If people find me, you can see the banner on my LinkedIn page and Twitter pages of the Rolling Stones. David, my husband, is right next to me. Now he has short hair and he wears chinos, and he’s in sales, sadly. But when we met The Stones, that picture is so funny because you can tell the radio guy because he’s got his arms around the musicians and you never do that. You never put your arm around a celebrity. It’s super uncool. But radio guys are kind of uncool for the most part.

Then there’s this one guy in the middle who’s got a weird face on. He’s a surgeon and he went out till four in the morning with us and then flew home in his little jet plane to do surgery at six in the morning. I don’t know who the victim was there. The best thing you can see Mick is out front and he’s wearing a silk red shirt.

When he walked through to say hello to us, he held his hand out like loyalty and made it clear that he wasn’t interested in us. Then Charlie Watts, rest his soul, you can see him standing there stiff as a board, which is his personality. That’s how he was.

And then Ron wood is in a striped shirt, and he saunters in all happy and he finds the 116-year-old with a large chest and he’s right on her. Then Keith Richards comes in and this is  right around Pirates of the Caribbean. Everybody, except for Charlie, doesn’t have gray hair. Keith has all those coins tied in his hair and he comes into the room and he grabs my husband, David, the only guitar player in the room, who’s also 5’4”. And he says, “Come here, shorty,” and the picture is snapped right then.

Russell Benaroya: Love it. We’ll be throwing that picture in the show notes. That’s classic. We don’t get that good background very often. What is the biggest risk you’ve ever taken? Don’t overthink it. What comes to mind for you?

Kate Bradley Chernis: I climbed an 80-foot rock wall with no ropes outside in San Francisco. I was with a boyfriend and I wanted to impress him. I can’t believe I didn’t die and I thank God. There’s a lot of dumbass things I’ve done, but that’s pretty top of the list. I have a picture of it too and I look so hot. My arms are really pumped in.

Russell Benaroya: Holy smokes. That is freaky. Have you seen Alex Honnold’s Free Solo documentary?

Kate Bradley Chernis: I haven’t because I know the story.

Russell Benaroya: That might make you pee your pants 

Kate Bradley Chernis: Yeah, it makes me pee my pants. I was a gym rat so I would go climbing in the gym. I’m happy to fall on a rope all day because, who cares? Then I didn’t do a lot of outdoor climbing. I don’t know what possessed me in that moment to do it. And I was wearing jeans and I think sneakers even, not even my climbing shoes. I had a jogging bra on and nothing else. Those were the days where I could bear the midriff. What a dumbass! Don’t do this at home.

Russell Benaroya: Glad we’re kicking off the podcast establishing that because I think that might set the tone. What is something that scares you?

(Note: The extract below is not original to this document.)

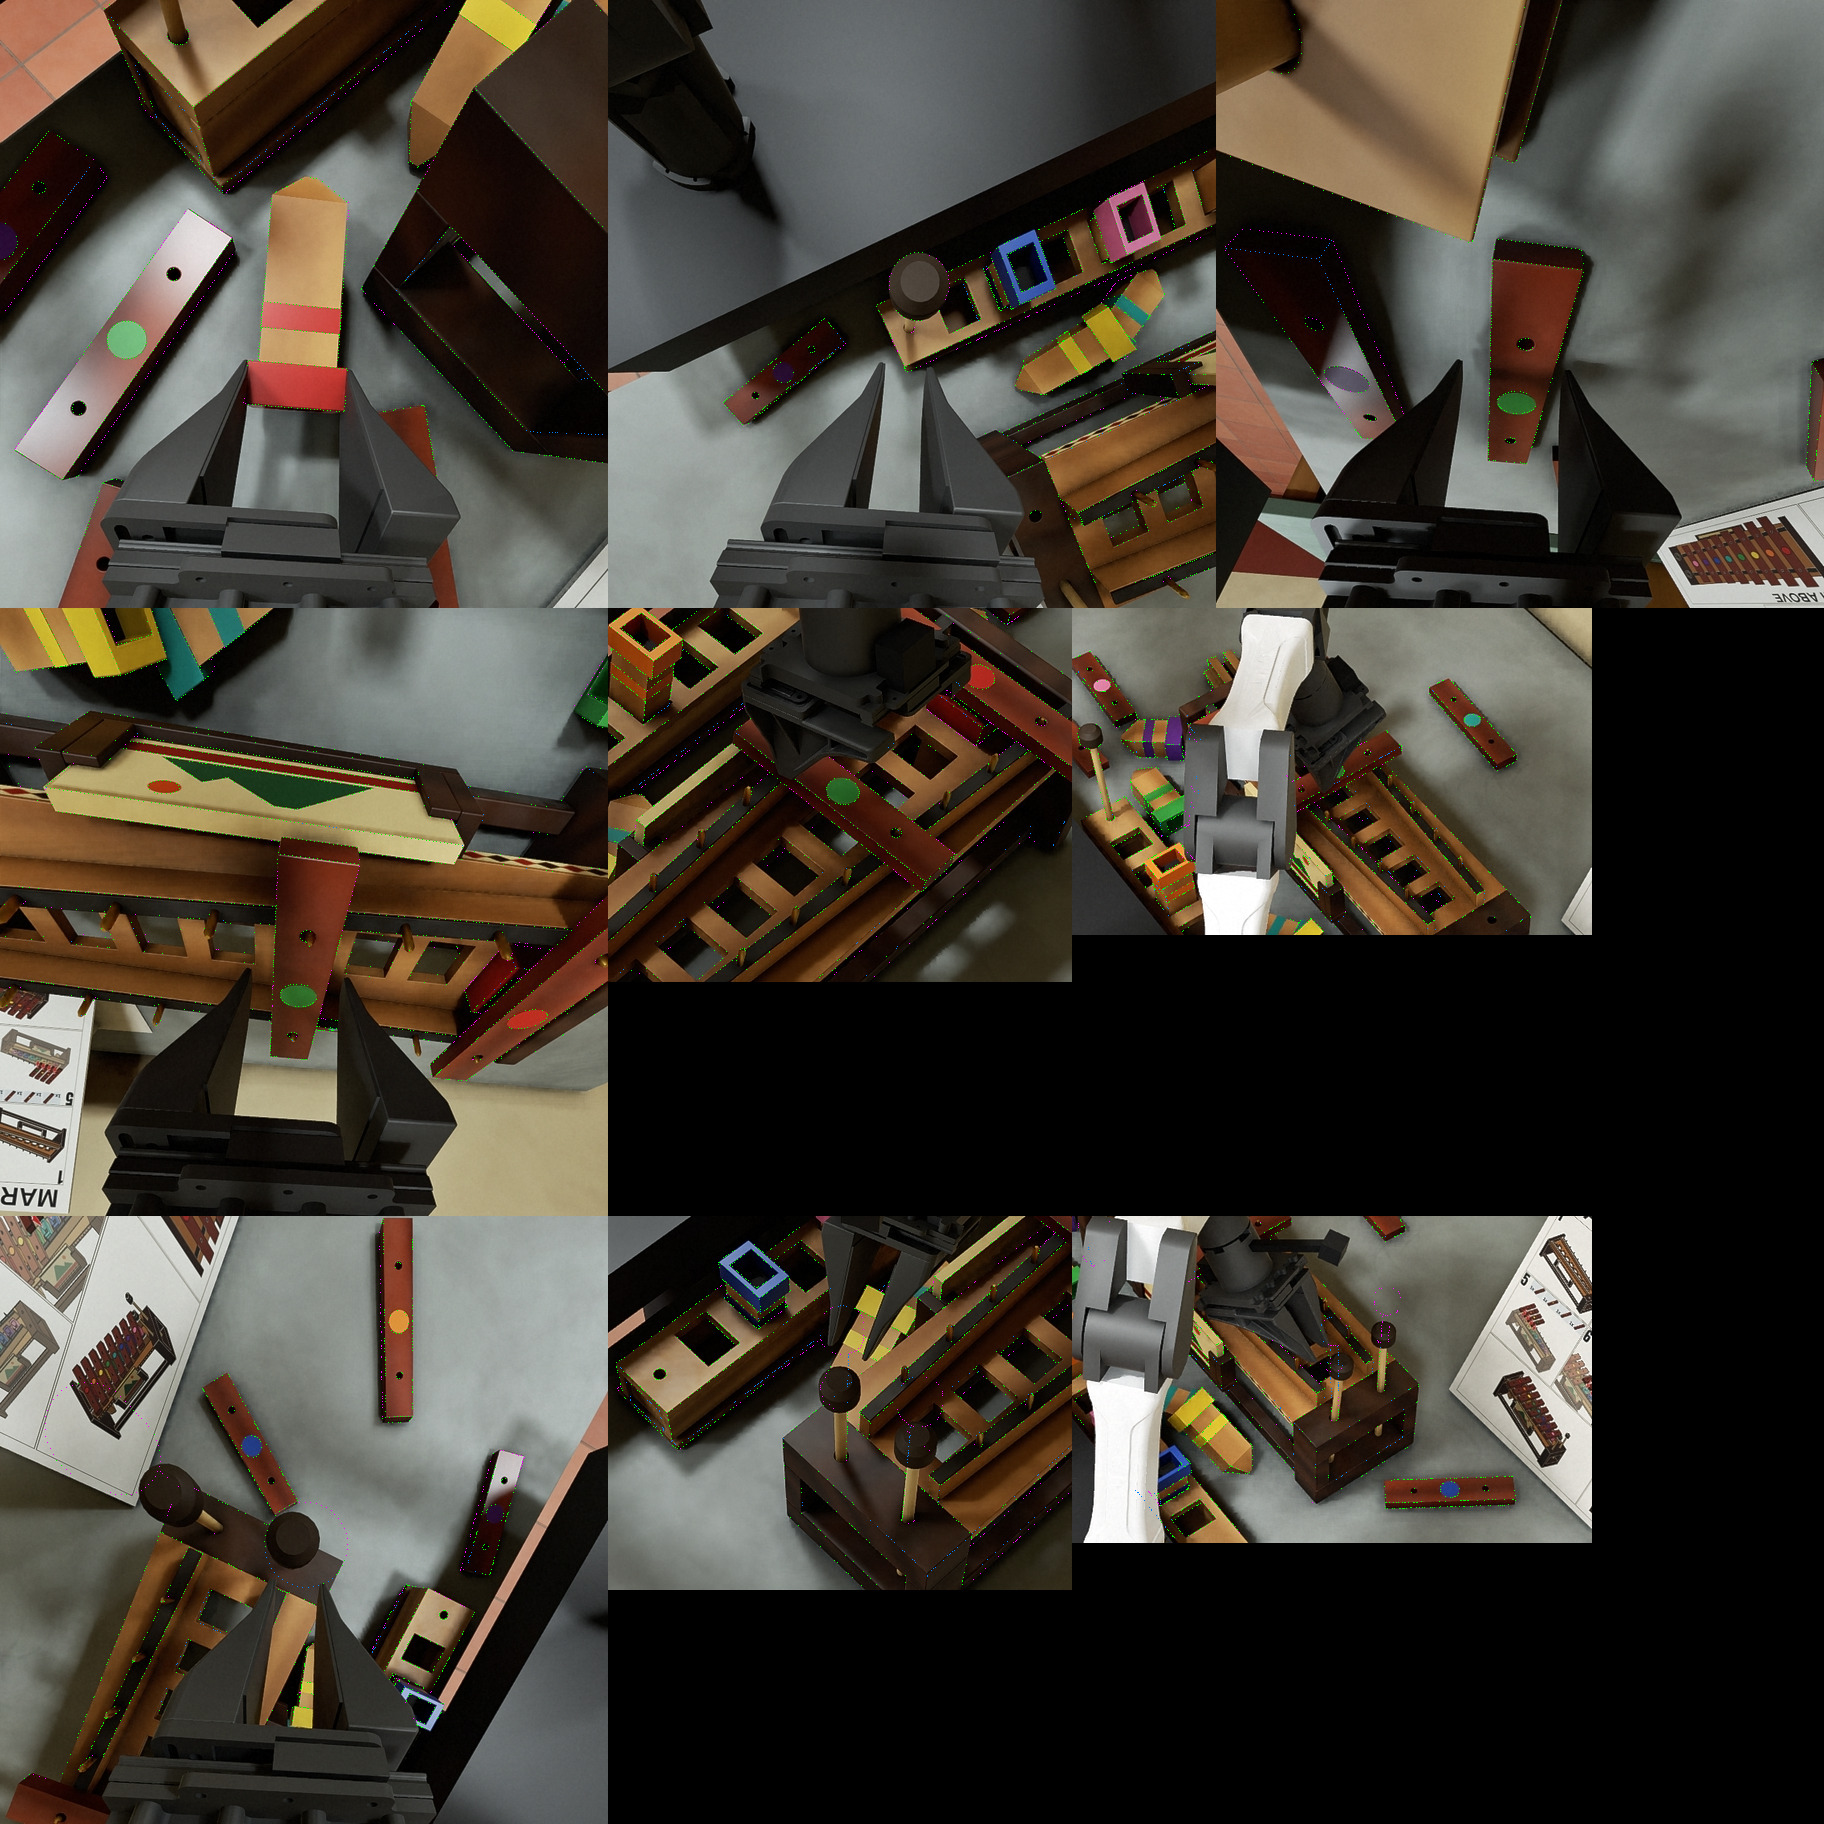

Kate Bradley Chernis: Failing. I have this sense of deep shame that it’s my fault. I know that I should shut it. Most women I know share this kind of feeling where when something goes wrong, the first thing we do is run through that tape recorder in our minds of all the things we did to cause it. I’m like that too.

I get failure and I fail all the time. And it’s part of my charm and I know this. That’s not what I mean about failure. What I mean, with LatelyAI specifically, I want it so badly, and the reason I want it is super childish. I want to rub it in. That’s what I want.

All the people that have said, “You can’t do this, you’re wasting your time,” or have wasted my time, which is a lot of people and I hate that, or have been dismissive of me. It’s funny. The derogatoriness never comes out directly. It’s always some roundabout way. Oftentimes, you don’t even realize it’s happening until afterwards and you’re like, “That was awful. I just got beat up and I didn’t even know it.”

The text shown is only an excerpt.